His loudspeaker lines include a half-dozen floorstanding models at prices from $1,999/pair for the slim Prelude Plus to $90,000/pair for the Ode to Love. Possibly of more interest to the home theater audience are the two stand-mounted speakers, the nonrectangular SR17 Supreme ($7,500/pair) and the more conven- tionally boxy Minuet Supreme Plus. Now that you’ve read all those four- and five-figure price tags, aren’t you relieved that the Minuet Supreme Plus sells for just $699/pair? Incidentally, that’s for the rosewood veneer finish. Black piano finish will cost an extra $50/pair. At those prices, you can add a good subwoofer and still be able to keep the total cost for a surround speaker system below $2,500.

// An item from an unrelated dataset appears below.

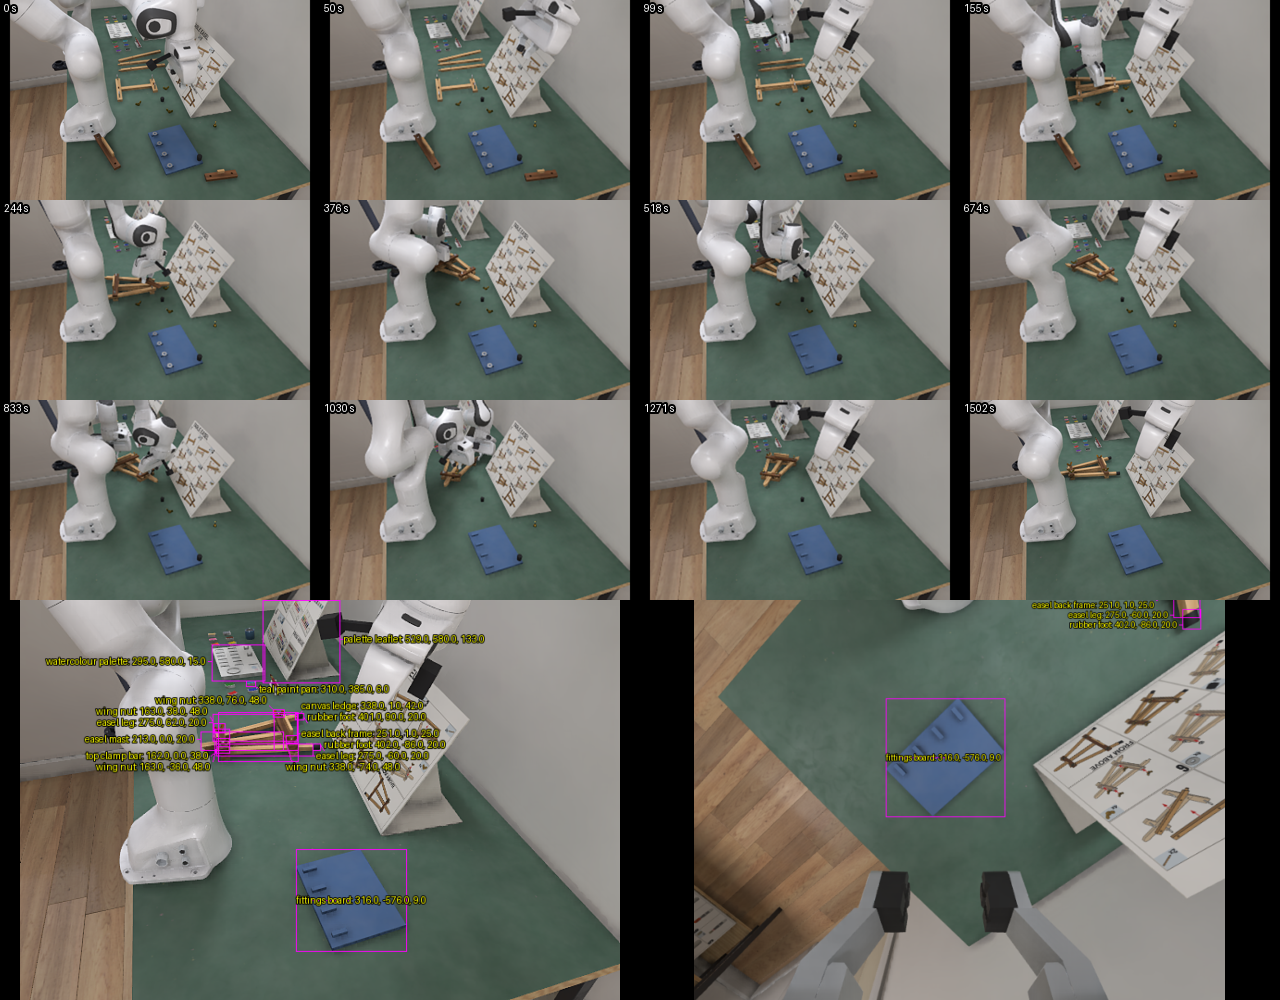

Like the original Minuet, the Minuet Supreme Plus can be thought of as a satellite, since its small woofer needs subwoofer reinforcement for slammin’ movie effects or music with a strong rhythm section. However, it has enough oomph to reproduce dialogue and many kinds of midrange-centric music by itself, so I think of it as more of a mini-monitor, and Silverline files it under the “monitor” section of its Website.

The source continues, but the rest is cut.